Mr. Samuel Bailey devotes the last four in his Third Series of 'Letters on the Philosophy of the Human Mind,' to the subject of the Moral Sentiments, or the feelings inspired in us by human conduct. He first sets down five facts in the human constitution, in which moral phenomena originate—

1. Man is susceptible of pleasure and pain of various kinds and degrees.

2. He likes and dislikes respectively the causes of them.

3. He desires to reciprocate pleasure and pain received, when intentionally given by other sentient beings.

4. He himself expects such reciprocation from his fellows, coveting it in the one case, and shunning it in the other.

5. He feels, under certain circumstances, more or less sympathy with the pleasures and pains given to others, accompanied by a proportionate desire that those affections should be reciprocated to the givers.

These rudimentary affections, states and operations of consciousness [he is careful to note that, besides feelings, intellectual conditions and processes are involved in them] are found more or less developed in all, or nearly all the human race. In support of the limitation now made, he adduces what are given as authentic accounts of savages devoid of all gratitude and fellow-feeling; and then goes on to trace the nature and development of moral sentiment from the rudimentary powers and susceptibilities mentioned, in those that do possess them. In doing so, he follows the convenient mode of speech that takes actions for the objects that excite the susceptibilities, although, in reality, the objects are no other than human beings acting in particular ways.

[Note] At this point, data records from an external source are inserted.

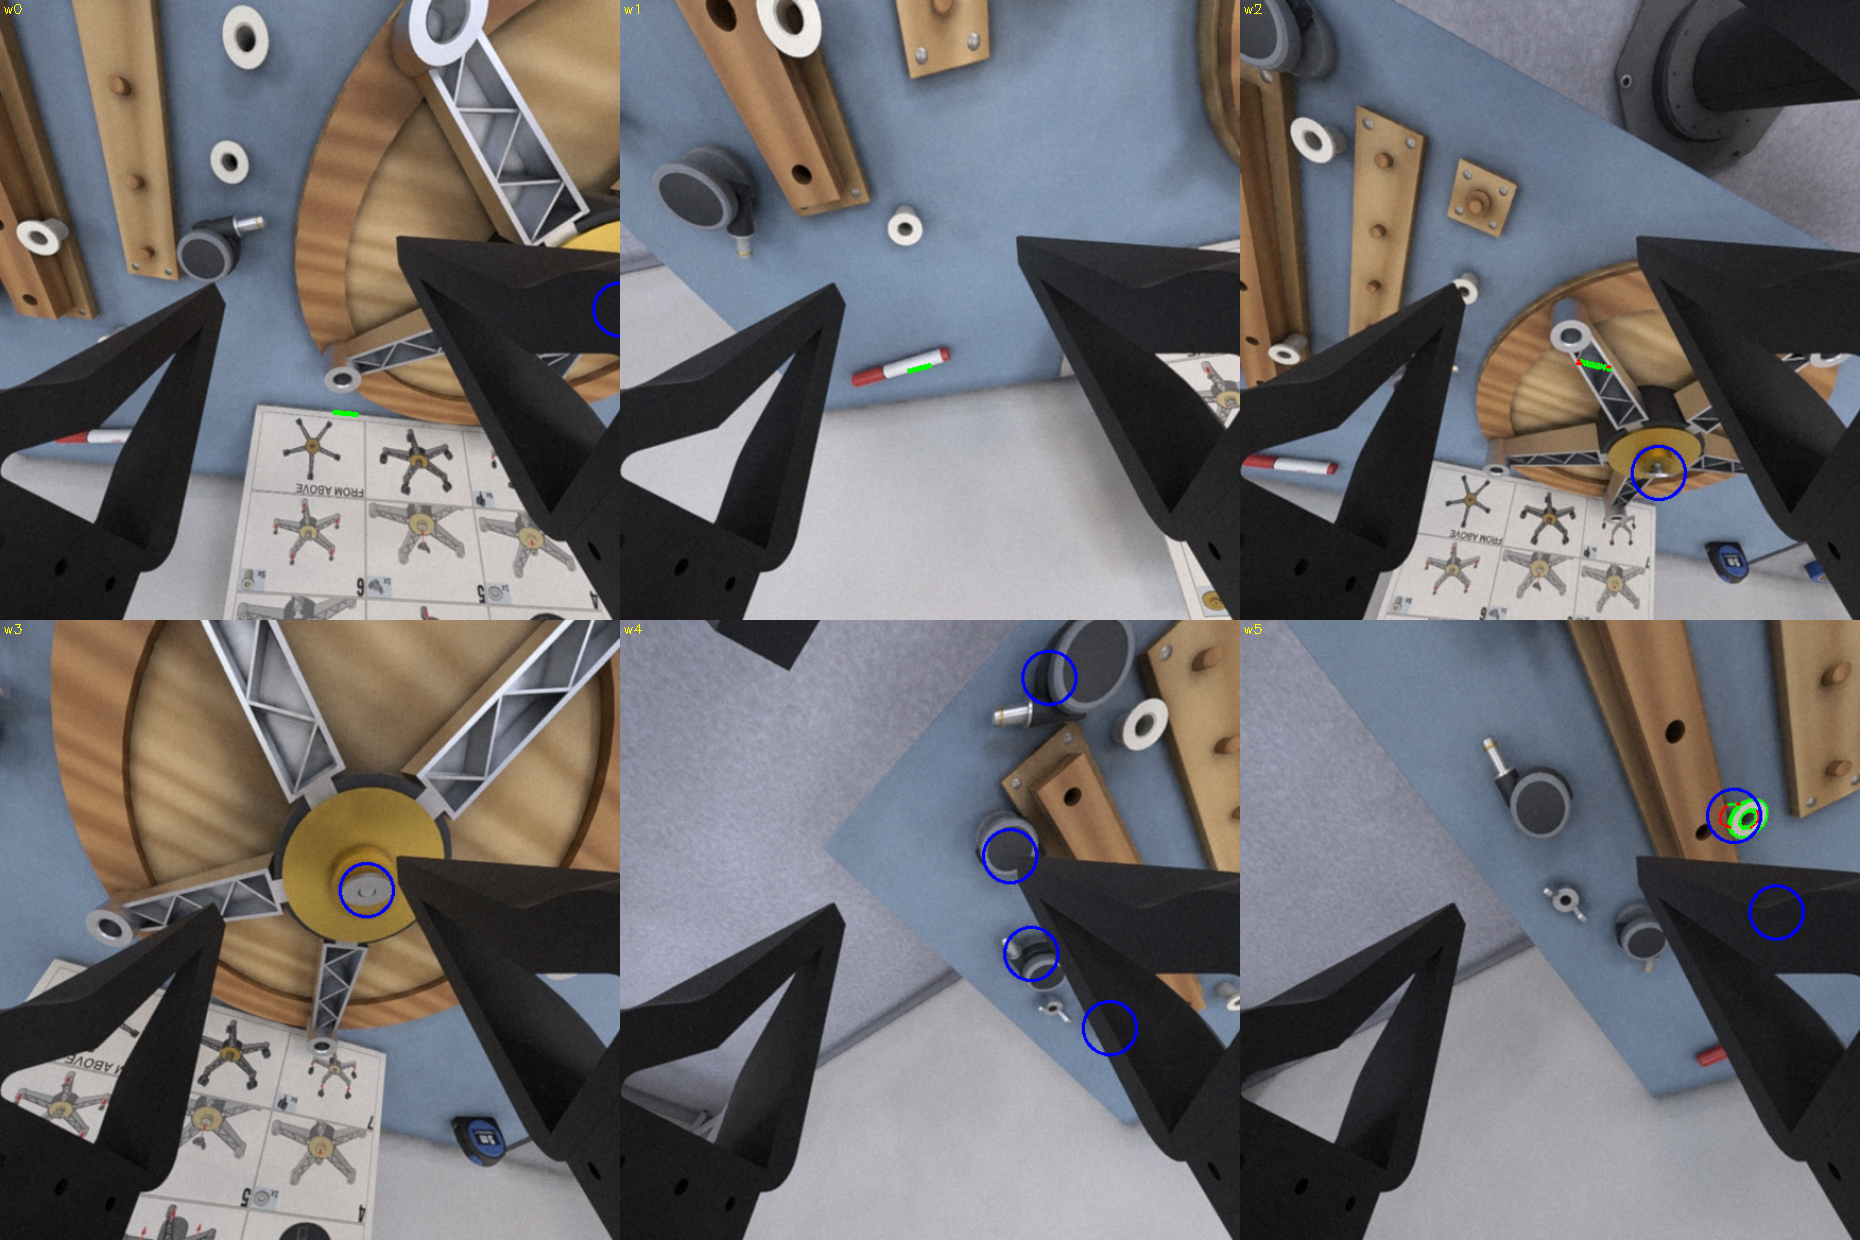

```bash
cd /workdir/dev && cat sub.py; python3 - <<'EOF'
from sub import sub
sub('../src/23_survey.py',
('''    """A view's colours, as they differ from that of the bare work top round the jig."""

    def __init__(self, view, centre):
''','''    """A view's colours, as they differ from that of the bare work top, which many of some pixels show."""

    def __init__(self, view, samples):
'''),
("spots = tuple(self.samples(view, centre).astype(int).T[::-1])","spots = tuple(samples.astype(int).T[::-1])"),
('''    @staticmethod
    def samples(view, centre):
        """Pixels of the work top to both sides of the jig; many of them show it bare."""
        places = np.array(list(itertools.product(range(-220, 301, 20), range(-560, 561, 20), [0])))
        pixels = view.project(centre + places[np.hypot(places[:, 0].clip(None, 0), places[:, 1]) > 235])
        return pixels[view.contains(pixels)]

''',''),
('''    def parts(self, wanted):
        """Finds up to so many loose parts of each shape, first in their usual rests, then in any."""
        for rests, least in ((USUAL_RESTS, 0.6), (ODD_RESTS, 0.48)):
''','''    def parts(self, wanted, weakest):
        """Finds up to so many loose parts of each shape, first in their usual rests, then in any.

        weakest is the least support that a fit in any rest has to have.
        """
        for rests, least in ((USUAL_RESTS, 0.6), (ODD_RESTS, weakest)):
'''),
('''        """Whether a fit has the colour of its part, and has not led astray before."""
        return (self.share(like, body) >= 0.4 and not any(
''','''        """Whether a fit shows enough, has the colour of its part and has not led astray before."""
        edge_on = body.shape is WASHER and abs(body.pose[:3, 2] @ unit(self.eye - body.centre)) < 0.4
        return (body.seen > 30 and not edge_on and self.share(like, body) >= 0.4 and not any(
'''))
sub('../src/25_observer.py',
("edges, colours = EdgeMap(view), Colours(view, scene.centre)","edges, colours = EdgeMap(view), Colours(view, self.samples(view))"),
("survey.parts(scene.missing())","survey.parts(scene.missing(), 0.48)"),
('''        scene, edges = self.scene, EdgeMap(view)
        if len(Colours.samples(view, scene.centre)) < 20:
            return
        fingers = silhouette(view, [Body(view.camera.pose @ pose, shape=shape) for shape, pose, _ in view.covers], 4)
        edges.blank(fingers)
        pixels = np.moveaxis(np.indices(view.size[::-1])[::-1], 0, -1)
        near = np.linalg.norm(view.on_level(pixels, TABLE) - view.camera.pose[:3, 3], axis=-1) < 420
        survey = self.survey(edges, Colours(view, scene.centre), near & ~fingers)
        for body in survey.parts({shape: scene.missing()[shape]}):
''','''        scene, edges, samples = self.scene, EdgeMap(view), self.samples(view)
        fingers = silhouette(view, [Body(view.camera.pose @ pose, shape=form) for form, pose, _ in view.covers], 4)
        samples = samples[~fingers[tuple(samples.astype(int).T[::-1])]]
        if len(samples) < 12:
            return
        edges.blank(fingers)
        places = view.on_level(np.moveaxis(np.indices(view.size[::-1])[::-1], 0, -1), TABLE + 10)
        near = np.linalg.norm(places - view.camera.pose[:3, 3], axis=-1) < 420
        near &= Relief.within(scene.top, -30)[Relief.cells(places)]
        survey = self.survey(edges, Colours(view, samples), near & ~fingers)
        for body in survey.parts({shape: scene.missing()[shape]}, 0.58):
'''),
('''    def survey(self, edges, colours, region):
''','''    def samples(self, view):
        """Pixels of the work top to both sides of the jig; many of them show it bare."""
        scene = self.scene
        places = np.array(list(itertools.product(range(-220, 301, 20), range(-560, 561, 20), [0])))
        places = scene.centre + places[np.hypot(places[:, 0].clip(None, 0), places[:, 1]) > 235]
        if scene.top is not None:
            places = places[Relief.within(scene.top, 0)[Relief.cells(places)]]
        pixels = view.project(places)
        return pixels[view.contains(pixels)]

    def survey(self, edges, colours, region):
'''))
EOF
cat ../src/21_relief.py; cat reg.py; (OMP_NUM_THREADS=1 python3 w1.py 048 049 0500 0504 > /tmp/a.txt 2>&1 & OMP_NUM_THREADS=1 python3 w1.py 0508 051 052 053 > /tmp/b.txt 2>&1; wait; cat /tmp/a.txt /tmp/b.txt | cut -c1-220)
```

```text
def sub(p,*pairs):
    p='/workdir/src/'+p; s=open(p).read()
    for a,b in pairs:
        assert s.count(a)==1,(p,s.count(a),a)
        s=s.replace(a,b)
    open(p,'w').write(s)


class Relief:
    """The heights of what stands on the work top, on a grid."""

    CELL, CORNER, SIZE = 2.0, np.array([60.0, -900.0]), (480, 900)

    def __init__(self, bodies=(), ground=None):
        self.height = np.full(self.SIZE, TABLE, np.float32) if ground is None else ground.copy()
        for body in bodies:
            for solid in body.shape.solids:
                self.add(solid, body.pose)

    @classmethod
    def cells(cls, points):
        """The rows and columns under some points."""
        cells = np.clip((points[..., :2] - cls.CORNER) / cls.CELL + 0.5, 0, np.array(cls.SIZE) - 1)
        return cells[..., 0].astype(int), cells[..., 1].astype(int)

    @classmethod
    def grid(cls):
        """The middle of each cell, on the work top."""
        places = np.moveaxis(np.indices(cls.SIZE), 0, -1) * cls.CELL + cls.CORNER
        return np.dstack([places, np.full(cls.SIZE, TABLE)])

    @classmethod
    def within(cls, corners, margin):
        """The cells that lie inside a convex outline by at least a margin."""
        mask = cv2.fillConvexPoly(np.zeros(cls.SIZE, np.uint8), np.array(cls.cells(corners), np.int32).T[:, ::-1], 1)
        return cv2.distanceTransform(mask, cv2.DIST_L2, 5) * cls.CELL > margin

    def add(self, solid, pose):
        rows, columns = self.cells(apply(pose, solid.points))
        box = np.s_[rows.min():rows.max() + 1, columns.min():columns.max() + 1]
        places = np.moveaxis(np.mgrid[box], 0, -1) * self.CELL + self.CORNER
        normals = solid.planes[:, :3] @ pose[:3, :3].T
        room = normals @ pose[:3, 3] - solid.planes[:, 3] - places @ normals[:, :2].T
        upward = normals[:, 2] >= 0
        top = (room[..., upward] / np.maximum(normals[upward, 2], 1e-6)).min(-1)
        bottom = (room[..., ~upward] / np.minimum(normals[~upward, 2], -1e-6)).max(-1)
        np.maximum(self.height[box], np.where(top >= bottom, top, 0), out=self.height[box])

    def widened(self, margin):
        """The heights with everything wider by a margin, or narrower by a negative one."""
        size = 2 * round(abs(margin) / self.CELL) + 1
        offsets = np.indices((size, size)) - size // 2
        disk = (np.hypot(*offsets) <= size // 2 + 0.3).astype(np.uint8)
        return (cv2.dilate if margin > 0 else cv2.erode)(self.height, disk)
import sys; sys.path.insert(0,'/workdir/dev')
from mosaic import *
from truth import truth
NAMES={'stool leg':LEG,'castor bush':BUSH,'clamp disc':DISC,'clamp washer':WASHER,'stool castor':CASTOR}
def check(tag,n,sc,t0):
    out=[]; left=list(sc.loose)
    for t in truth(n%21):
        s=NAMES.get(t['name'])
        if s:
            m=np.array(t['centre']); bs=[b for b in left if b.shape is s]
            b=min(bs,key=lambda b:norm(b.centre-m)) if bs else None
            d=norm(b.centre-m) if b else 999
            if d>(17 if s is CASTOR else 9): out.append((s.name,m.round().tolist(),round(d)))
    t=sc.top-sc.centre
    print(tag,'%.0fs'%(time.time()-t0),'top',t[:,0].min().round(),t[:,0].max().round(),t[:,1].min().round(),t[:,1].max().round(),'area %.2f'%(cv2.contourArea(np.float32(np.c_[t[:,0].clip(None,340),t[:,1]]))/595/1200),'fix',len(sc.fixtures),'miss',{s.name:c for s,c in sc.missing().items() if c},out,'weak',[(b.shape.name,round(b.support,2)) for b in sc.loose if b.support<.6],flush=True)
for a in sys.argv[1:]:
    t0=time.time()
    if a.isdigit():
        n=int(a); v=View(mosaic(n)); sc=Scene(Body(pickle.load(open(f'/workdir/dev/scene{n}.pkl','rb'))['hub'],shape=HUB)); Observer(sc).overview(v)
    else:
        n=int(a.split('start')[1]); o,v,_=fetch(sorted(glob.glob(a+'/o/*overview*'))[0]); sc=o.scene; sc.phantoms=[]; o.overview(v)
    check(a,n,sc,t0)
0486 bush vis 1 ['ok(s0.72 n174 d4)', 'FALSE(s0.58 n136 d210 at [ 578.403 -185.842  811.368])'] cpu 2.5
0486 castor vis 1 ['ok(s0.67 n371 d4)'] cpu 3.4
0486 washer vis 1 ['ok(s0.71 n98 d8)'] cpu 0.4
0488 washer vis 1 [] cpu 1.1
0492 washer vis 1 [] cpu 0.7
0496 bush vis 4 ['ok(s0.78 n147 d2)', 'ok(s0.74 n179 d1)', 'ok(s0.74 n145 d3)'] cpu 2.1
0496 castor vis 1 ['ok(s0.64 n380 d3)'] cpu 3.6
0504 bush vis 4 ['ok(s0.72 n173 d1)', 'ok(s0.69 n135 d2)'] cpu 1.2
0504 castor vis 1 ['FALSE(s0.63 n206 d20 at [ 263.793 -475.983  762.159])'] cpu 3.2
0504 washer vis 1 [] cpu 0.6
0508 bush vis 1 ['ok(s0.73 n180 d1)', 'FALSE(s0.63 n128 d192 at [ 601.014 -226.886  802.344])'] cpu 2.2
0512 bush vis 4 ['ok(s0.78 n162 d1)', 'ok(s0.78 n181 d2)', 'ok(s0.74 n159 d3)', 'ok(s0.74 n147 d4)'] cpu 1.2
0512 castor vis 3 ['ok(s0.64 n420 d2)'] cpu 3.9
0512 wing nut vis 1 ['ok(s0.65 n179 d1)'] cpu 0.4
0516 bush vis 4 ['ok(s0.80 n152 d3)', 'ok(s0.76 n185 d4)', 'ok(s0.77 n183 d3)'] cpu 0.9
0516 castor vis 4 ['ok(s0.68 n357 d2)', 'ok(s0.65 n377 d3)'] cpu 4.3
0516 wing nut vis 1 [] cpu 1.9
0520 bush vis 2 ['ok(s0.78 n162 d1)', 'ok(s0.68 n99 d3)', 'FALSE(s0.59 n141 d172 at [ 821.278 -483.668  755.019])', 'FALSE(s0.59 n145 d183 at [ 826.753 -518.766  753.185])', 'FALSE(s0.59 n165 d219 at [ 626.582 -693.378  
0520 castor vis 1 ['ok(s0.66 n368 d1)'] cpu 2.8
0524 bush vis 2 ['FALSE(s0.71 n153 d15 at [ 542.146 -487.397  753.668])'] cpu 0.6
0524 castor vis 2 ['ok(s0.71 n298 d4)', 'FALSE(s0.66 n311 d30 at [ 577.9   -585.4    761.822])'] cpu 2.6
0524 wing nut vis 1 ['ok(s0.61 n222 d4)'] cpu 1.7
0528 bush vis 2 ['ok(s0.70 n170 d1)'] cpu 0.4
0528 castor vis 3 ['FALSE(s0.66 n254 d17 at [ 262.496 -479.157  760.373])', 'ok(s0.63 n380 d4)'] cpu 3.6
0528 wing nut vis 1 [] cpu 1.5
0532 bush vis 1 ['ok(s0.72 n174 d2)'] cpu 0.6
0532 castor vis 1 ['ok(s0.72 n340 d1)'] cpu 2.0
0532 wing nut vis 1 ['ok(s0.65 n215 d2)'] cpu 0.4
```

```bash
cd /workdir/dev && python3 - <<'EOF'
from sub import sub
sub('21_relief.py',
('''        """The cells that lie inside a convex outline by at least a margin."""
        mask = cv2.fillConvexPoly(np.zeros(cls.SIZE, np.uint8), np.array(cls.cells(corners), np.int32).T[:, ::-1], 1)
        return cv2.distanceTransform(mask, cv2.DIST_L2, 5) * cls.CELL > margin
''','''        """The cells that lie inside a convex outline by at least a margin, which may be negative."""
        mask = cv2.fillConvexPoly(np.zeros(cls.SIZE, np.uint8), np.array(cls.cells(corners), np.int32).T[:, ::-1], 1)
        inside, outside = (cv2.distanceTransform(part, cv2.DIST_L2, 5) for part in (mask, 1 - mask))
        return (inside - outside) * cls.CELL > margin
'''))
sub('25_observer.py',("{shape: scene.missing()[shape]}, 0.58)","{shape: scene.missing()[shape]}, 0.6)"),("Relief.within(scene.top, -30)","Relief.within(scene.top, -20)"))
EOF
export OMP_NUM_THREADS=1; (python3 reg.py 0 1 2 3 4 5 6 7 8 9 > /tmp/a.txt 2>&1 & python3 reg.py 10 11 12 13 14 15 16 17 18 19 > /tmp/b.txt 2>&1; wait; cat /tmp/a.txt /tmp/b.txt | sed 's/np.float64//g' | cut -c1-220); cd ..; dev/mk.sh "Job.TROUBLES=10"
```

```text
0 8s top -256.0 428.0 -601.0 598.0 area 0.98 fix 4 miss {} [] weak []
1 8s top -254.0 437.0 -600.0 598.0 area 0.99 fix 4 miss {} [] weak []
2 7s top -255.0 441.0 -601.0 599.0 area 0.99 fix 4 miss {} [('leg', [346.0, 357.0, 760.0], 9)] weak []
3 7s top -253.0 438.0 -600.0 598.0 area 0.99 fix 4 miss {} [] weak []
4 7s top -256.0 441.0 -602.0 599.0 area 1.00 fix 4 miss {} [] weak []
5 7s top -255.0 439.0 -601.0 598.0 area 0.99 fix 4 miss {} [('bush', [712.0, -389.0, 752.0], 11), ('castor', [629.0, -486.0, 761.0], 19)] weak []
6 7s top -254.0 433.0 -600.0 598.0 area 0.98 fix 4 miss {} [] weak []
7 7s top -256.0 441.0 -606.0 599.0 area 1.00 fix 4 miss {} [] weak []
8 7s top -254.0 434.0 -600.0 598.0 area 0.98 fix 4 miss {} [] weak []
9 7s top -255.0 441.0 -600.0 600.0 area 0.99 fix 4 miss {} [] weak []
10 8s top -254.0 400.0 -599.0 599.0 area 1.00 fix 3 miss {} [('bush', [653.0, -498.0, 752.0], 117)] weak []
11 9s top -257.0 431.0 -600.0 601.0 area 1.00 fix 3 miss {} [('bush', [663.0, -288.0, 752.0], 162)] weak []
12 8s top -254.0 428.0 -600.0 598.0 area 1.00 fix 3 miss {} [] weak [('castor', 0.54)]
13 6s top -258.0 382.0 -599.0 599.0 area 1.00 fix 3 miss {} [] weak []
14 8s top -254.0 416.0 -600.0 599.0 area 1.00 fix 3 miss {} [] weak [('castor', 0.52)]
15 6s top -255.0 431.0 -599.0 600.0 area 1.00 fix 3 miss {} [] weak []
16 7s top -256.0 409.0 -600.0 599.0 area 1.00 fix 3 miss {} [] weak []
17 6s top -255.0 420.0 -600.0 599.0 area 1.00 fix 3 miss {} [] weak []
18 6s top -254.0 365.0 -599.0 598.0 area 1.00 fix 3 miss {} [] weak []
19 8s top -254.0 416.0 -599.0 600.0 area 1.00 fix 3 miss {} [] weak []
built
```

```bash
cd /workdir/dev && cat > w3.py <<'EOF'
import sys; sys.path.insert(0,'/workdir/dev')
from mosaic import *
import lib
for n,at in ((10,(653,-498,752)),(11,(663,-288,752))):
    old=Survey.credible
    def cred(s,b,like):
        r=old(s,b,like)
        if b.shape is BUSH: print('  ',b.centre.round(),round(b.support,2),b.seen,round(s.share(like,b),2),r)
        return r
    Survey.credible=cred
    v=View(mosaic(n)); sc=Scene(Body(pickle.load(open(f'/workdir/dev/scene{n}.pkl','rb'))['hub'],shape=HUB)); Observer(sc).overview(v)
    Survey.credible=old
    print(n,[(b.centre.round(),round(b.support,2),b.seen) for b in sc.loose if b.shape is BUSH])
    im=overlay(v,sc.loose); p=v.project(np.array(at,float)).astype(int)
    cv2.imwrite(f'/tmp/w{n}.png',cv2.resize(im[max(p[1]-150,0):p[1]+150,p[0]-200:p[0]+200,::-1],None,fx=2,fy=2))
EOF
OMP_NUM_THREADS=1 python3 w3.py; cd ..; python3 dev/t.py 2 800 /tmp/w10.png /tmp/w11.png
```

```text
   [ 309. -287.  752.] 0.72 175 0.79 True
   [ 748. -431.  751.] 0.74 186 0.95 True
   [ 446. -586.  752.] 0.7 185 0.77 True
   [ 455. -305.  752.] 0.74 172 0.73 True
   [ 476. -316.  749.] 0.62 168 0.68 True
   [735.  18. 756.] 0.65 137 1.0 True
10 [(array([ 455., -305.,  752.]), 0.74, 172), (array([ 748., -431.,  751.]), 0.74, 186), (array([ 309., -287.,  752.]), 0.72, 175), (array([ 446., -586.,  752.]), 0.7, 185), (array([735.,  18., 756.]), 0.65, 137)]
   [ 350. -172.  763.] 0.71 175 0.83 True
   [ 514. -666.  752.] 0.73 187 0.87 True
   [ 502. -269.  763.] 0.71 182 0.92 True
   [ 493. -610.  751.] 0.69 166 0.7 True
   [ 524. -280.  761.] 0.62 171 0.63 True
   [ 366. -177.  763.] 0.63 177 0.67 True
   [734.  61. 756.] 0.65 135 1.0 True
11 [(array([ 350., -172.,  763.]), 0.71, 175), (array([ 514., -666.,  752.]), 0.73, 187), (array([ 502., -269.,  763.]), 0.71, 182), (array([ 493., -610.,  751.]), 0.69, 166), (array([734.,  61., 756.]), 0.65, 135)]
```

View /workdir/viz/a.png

The feelings he supposes to be modified in manner or degree, according as actions are (1) done by ourselves to others, or (2) done to others by others, or (3) done to others by ourselves; i.e., according as we ourselves are the subjects, the spectators, or doers of them.

First, then, he considers our feelings in regard to actions done to us by others, and the more carefully, because these lie at the foundation of the rest. When a fellow-creature intentionally contributes to our pleasure, we feel the pleasure; we feel a liking to the person intentionally conferring it, and we feel an inclination to give him pleasure in return. The two last feelings—liking and inclination to reciprocate, constitute the simplest form of moral approbation; in the contrary case, dislike and resentment give the rudimentary form of moral disapprobation. It is enough to excite the feelings, that the actions are merely thought to be done by the person. They are moral sentiments, even although it could be supposed that there were no other kinds of actions in the world except actions done to ourselves; but they are moral sentiments in the purely selfish form. That, for moral sentiment, mere liking and disliking must be combined with the desire to reciprocate good and evil, appears on a comparison of our different feelings towards animate and inanimate causes of pleasure and pain; there being towards inanimate objects no desire of reciprocation. To a first objection, that the violent sentiments, arising upon actions done to ourselves, should not get the temperate designation of moral approbation and disapprobation, he replies, that such extremes as the passions of gratitude and resentment must yet be identified in their origin with our cooler feelings, when we are mere spectators or actors. A second objection, that the epithet moral is inapplicable to sentiments involving purely personal feeling, and destitute of sympathy, he answers, by remarking that the word moral, in philosophy, should not eulogistically be opposed to immoral, but should be held as neutral, and to mean 'relating to conduct, whatever that conduct may be.' He closes the first head with the observation, that in savage life the violent desire of reciprocation is best seen; generally, however, as he gives instances to show, in the form of revenge and reciprocation of evil.

In the second place, he considers our feelings when we are spectators of actions done to others by others. These form the largest class of actions, but to us they have a meaning, for the most part at least, only as they have an analogy to actions done to ourselves. The variety of the resulting feelings, generally less intense than when we are the subjects of the actions, is illustrated first by supposing the persons affected to be those we love; in this case, the feelings are analogous to those already mentioned, and they may be even more intense than when we ourselves are personally affected. If those affected are indifferent to us, our feelings are less intense, but we are still led to feel as before, from a natural sympathy with other men's pains and pleasures—always supposing the sympathy is not (as often happens) otherwise counteracted or superseded; and also from the influence of association, if that, too, happen not to be countervailed. Of sympathy for human beings in general, he remarks that a certain measure of civilization seems required to bring it properly out, and he cites instances to prove how much it is wanting in savages. In a third case, where the persons affected are supposed to be those we hate, we are displeased when they are made to rejoice, and pleased when they suffer, unless we are overcome by our habitual associations with good and evil actions. Such associations weigh least with rude and savage peoples, but even the most civilized nations disregard them in times of war.